Vamos lá: por que o preço da banana sobe? Você tem 5 minutos para refletir sobre o tema (não vale pesquisar no Google). Muito bem, acertou quem disse mentalmente: “Porque as pessoas querem comprar um volume de bananas maior que o volume de bananas disponível para venda”.

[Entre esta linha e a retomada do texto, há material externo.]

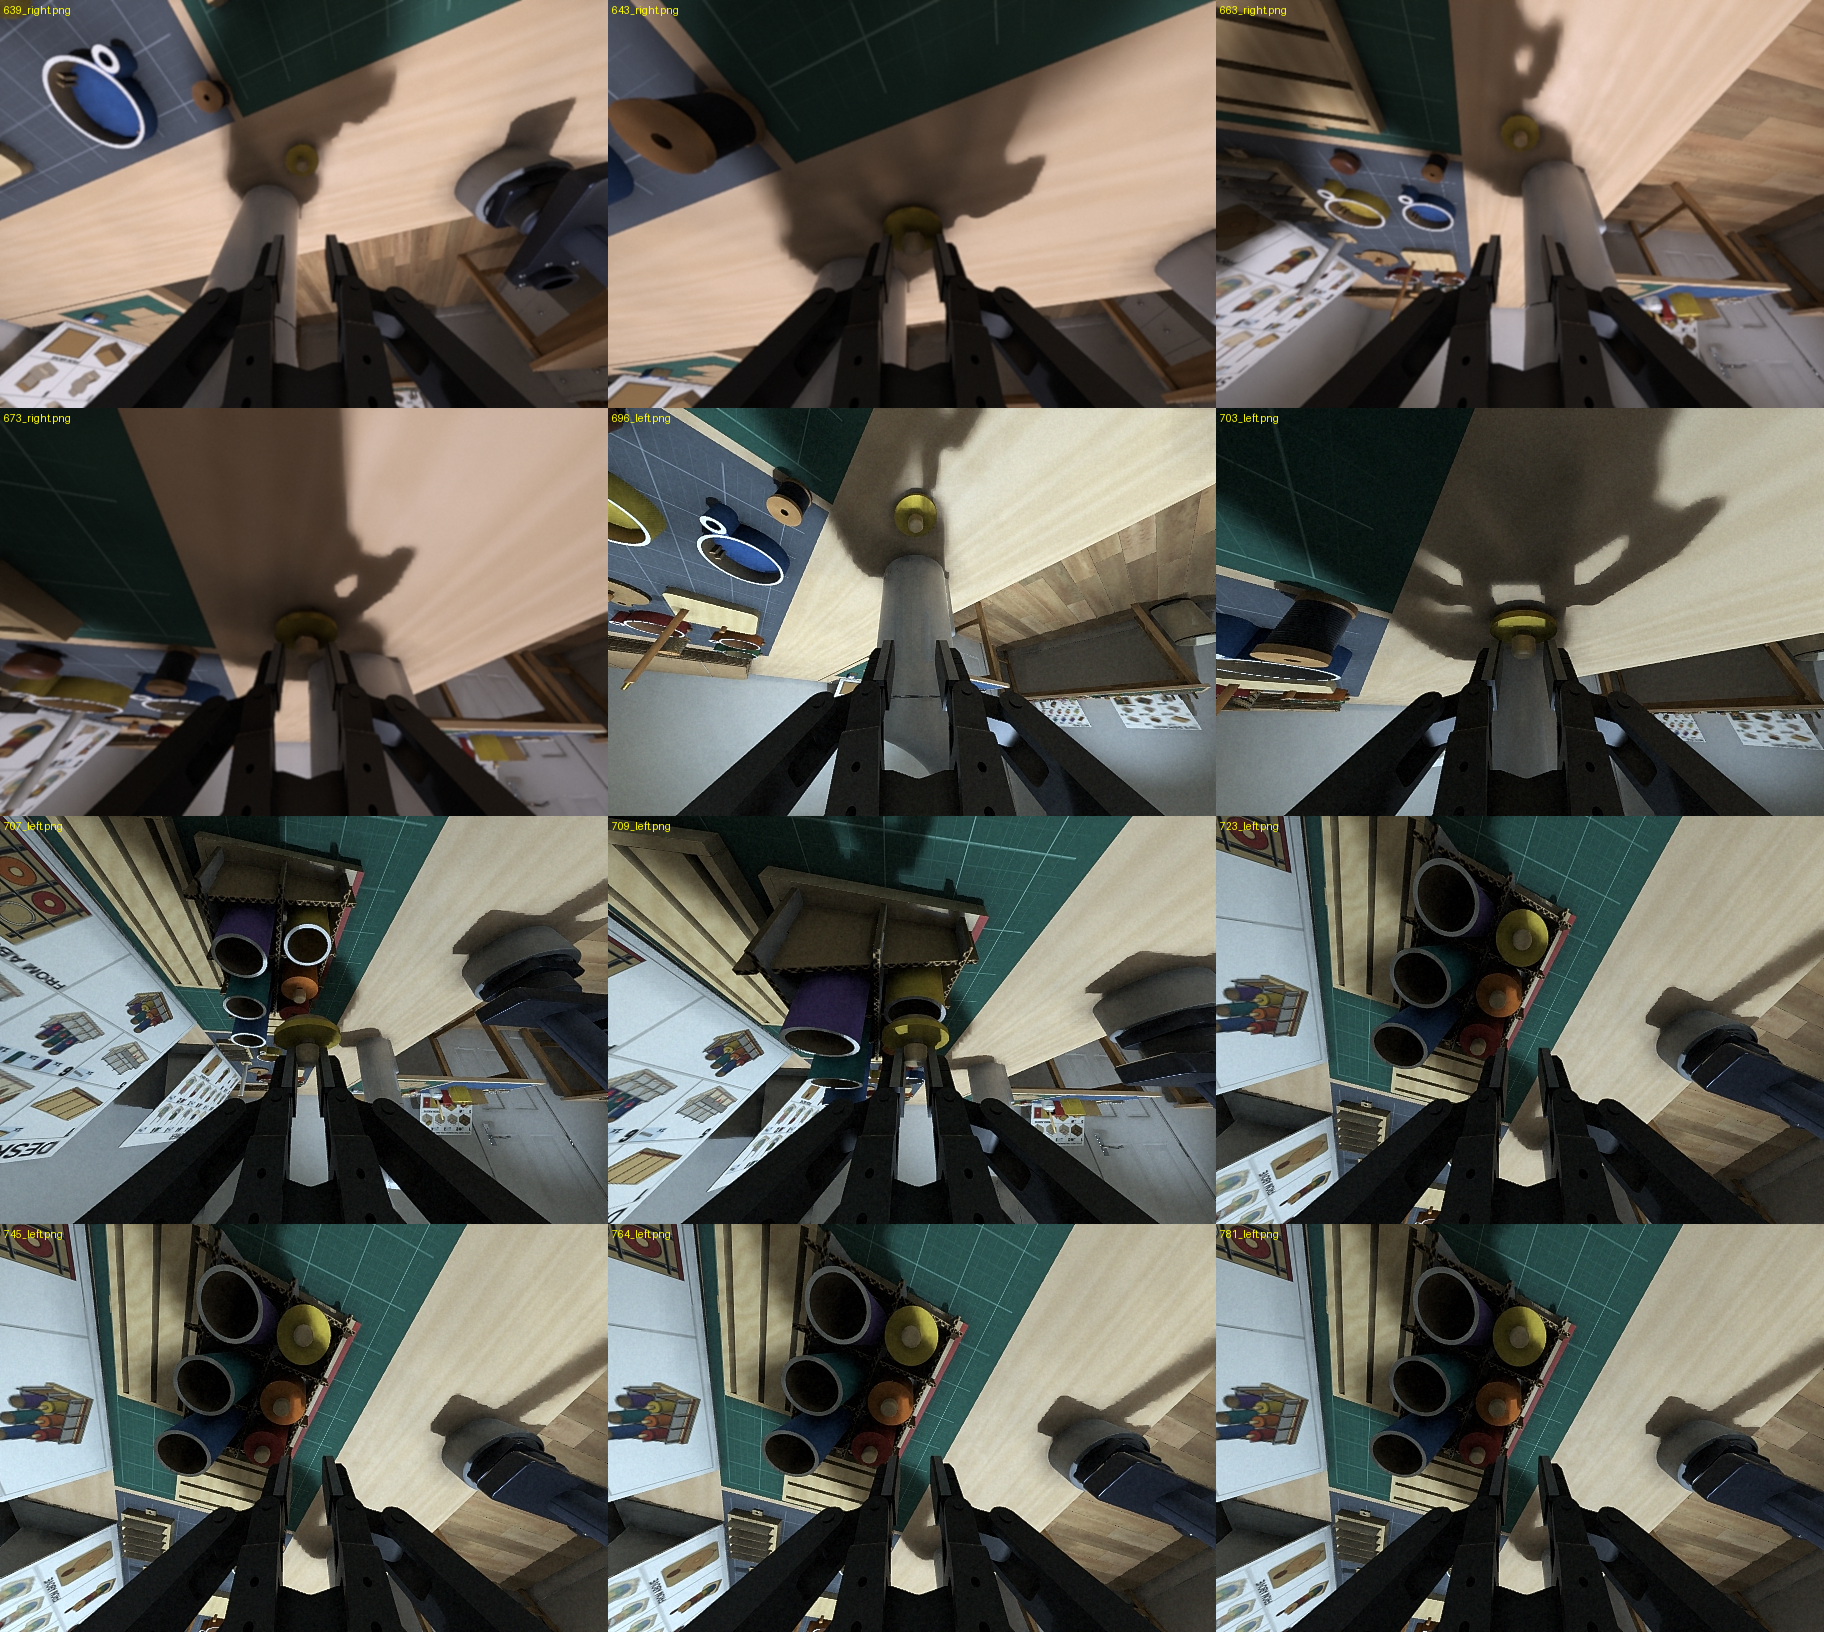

“Então quando o preço da banana cai é porque o volume de bananas à venda é maior do que o volume que os compradores têm interesse?” Exatamente isso!

Sim, é a boa e velha lei da oferta e da procura. Falamos aqui de bananas, mas poderiam ser abacates, tomates, aluguéis, flores, passagens aéreas ou qualquer outro bem e serviço da economia.

Então porquê com juros teria de ser diferente?

Notem que juros é o nome que se dá para o preço do dinheiro. Sim, dinheiro tem preço. Apenas não usamos esta palavra, nem perguntamos para o gerente do banco “quanto custa cem mil reais por 180 dias?”.

Outra forma para entender a questão dos juros é pensar no aluguel de imóveis, afinal a semelhança assusta. O banco empresta dinheiro, cobra juros e depois você tem que devolver tudo que pegou emprestado — e ainda nos pedem algum tipo de garantia.

No mercado imobiliário, o locador te “empresta” o imóvel dele para uso por um período de tempo, enquanto isso nós pagamos o aluguel (equivalente aos juros dos empréstimos) e ao final, nós devolvemos a propriedade (da mesma forma que pagamos o principal do empréstimo). E os locadores também nos pedem garantias!

Quando tem muito imóvel para alugar numa determinada região, o preço cai. Quando tem pouca oferta, o preço do aluguel sobe. Oferta da oferta e da procura. Simples.

Portanto, a regra é clara: quanto mais oferta de crédito a sua empresa tiver, mais baixo tende a ser o custo do dinheiro que ela paga, ou seja, os juros dos empréstimos. 

E como nem locadores de imóveis nem bancos são bonzinhos, eles só abaixam o preço do aluguel e dos juros (assim como os feirantes e suas bananas), quando os clientes deixam de aceitar pagar o que eles cobram.

Como isso acontece? Você simplesmente negocia, não aceita a taxa que estão lhe cobrando, deixa claro que irá tomar a linha em outro banco (ou FIDC ou factorings) que está cobrando menos.

Ou seja, barganha! Como na feira.

Mas, tem um risco nesta história: uma coisa é barganhar e outra é blefar. Com crédito não se blefa. A regra é obter o máximo de linhas de crédito, para então negociar com força. Agora, ameaçar que tem outras linhas disponíveis e não ter é um jogo não recomendável, pois o banco tem faro para malandragem e pode cancelar a sua linha e sua empresa ficar sem nada!

Obviamente que há momentos especiais, como ao longo de períodos de crises — como esta que está terminando — em que os bancos (e FIDCs e factorings) reduzem drasticamente seu apetite de risco. Para todo tipo de cliente.

Nestes momentos, eles não querem emprestar e, quando topam, cobram muito caro porque o cliente não tem alternativas e não tem poder de barganha. Aí tem que pagar o que cobrarem, mas na maior parte das vezes não é assim.

Concluindo, buscar crédito dá trabalho e tem técnica própria para isso, mas não tenha qualquer dúvida, quanto mais opções de bancos (e FIDCs e factorings) para captar suas linhas, maior será o seu poder de barganha e negociação de taxas mais baixas.